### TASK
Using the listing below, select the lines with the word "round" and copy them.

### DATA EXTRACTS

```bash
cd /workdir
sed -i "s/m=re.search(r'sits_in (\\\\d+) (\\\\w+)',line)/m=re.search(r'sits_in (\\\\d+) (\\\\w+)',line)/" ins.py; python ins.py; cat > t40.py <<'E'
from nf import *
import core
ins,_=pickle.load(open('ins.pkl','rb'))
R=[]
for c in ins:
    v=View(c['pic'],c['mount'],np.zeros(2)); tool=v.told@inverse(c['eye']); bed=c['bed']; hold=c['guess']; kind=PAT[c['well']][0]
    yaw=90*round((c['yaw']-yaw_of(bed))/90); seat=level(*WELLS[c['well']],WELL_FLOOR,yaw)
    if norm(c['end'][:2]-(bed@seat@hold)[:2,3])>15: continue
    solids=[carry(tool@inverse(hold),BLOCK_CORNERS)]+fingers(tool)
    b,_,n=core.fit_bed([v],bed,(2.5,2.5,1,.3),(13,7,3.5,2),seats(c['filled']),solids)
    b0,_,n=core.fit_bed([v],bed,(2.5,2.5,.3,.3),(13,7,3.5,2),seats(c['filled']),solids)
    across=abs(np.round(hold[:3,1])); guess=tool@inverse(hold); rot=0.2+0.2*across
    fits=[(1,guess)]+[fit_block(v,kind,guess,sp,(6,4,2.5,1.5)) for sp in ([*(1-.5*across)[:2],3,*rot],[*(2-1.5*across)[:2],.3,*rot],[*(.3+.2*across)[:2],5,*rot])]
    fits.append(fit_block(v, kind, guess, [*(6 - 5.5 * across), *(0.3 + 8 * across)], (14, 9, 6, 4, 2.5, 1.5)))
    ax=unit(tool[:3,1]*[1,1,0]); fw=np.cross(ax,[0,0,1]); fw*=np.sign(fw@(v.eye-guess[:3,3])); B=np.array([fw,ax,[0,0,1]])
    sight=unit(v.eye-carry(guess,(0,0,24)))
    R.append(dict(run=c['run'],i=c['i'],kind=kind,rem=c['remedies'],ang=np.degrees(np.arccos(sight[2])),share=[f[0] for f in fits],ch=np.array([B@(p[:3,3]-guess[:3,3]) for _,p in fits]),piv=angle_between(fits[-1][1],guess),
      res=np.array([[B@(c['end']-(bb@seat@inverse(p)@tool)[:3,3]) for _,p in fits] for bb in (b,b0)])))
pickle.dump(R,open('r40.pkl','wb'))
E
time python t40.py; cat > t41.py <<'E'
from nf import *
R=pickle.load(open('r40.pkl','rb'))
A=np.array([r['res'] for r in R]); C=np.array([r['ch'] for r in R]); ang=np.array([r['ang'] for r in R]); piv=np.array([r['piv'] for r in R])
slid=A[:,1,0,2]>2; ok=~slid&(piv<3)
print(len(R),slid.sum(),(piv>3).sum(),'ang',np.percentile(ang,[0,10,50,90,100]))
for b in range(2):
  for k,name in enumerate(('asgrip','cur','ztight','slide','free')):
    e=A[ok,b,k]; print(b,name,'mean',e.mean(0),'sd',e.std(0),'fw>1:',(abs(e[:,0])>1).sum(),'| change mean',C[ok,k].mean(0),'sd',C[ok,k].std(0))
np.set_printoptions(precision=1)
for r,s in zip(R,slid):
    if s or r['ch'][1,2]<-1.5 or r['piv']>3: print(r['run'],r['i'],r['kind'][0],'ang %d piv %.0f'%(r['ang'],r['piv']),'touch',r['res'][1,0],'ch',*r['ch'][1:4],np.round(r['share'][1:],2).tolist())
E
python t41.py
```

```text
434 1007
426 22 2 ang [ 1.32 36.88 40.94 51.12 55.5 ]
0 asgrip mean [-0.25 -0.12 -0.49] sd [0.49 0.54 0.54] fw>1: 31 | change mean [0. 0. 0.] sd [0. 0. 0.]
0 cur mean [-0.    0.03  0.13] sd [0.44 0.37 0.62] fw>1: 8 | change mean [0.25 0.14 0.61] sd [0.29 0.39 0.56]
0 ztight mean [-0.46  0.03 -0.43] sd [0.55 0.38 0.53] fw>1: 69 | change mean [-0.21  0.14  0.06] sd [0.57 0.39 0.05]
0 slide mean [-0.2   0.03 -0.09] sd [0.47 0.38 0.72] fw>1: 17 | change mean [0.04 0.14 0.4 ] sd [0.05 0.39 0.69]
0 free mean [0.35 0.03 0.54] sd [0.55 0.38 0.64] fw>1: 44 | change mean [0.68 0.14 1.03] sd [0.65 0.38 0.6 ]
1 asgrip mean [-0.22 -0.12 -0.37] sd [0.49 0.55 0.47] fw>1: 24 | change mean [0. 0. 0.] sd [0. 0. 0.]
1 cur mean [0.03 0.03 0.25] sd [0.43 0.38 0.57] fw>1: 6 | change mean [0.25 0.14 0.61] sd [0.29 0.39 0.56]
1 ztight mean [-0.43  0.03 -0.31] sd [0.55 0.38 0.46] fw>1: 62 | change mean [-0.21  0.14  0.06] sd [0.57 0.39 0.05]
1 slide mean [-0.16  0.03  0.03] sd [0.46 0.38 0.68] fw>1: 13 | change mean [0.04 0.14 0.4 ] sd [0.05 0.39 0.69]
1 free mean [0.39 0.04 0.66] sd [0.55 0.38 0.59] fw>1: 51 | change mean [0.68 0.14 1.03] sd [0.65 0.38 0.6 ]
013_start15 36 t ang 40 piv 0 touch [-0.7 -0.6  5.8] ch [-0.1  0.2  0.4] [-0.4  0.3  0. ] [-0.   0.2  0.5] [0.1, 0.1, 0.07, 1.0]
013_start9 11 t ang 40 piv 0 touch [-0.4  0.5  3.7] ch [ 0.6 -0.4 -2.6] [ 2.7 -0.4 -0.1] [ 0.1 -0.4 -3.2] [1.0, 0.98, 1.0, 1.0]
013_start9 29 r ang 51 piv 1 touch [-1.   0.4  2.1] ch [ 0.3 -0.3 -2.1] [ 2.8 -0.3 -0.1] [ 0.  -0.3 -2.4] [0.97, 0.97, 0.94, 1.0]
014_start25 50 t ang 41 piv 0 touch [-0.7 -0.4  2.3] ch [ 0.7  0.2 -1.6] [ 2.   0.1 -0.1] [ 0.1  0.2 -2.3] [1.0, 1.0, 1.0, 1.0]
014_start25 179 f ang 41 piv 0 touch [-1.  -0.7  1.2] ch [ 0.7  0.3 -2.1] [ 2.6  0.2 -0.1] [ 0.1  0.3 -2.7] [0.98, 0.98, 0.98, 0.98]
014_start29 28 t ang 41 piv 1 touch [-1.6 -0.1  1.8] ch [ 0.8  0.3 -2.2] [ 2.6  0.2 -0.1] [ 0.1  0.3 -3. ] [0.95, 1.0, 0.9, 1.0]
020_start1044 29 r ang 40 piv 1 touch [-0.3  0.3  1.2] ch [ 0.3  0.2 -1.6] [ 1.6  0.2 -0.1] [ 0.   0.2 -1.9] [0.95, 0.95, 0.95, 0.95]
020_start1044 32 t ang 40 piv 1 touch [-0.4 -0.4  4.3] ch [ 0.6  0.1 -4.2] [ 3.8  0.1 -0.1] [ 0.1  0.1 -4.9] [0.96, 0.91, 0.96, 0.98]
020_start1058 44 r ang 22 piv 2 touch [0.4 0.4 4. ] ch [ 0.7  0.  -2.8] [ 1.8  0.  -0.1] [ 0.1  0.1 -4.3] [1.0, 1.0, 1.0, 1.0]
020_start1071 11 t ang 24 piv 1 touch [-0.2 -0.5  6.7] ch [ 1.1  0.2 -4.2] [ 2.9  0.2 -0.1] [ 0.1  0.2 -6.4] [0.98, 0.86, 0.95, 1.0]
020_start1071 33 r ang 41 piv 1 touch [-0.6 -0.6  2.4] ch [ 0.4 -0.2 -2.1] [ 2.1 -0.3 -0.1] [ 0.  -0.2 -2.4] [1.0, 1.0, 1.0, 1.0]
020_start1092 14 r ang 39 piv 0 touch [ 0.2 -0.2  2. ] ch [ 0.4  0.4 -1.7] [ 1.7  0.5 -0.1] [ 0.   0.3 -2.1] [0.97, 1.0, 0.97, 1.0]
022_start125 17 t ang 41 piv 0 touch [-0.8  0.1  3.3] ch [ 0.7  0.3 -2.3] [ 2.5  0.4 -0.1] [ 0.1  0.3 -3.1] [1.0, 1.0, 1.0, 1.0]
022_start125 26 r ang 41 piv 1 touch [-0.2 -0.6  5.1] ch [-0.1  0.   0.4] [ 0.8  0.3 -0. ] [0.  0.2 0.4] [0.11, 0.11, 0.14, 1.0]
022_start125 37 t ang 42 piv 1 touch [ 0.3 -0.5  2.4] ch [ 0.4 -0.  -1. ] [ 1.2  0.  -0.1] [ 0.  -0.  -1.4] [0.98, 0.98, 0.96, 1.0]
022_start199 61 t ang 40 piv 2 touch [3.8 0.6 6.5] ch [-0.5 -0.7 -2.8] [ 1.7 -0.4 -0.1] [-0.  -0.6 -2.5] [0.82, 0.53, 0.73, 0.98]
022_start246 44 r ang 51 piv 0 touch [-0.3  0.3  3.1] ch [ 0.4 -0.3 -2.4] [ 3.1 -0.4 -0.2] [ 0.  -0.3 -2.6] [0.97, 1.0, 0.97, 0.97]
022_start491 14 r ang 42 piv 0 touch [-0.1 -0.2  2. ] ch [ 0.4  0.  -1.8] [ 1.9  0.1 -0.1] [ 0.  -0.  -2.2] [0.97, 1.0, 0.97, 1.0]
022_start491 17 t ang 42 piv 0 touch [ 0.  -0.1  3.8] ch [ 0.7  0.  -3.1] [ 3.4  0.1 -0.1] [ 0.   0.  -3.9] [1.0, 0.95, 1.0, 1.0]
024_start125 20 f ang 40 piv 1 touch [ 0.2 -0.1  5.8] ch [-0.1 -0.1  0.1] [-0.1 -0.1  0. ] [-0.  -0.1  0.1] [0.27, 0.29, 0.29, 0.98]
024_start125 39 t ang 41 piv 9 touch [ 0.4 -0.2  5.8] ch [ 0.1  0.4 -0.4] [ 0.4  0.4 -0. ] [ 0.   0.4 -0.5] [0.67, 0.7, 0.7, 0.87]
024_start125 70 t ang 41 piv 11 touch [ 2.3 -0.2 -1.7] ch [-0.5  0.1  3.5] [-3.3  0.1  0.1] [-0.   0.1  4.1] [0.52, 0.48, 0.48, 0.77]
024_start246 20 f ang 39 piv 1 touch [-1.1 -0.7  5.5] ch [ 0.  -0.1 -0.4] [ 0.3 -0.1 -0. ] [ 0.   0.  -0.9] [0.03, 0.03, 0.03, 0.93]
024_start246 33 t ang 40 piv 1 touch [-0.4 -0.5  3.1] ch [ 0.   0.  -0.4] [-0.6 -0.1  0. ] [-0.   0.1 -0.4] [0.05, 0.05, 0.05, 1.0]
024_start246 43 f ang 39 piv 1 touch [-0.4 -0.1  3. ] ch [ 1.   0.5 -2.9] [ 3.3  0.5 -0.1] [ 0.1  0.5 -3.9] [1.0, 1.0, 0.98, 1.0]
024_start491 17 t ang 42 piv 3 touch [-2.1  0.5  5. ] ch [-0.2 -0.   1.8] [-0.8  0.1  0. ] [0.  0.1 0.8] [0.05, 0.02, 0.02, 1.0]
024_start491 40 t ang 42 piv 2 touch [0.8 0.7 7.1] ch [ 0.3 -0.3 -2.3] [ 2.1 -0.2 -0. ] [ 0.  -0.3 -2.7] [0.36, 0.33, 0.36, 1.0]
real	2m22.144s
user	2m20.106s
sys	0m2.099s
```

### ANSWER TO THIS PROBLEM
    yaw=90*round((c['yaw']-yaw_of(bed))/90); seat=level(*WELLS[c['well']],WELL_FLOOR,yaw)
    across=abs(np.round(hold[:3,1])); guess=tool@inverse(hold); rot=0.2+0.2*across
    if s or r['ch'][1,2]<-1.5 or r['piv']>3: print(r['run'],r['i'],r['kind'][0],'ang %d piv %.0f'%(r['ang'],r['piv']),'touch',r['res'][1,0],'ch',*r['ch'][1:4],np.round(r['share'][1:],2).tolist())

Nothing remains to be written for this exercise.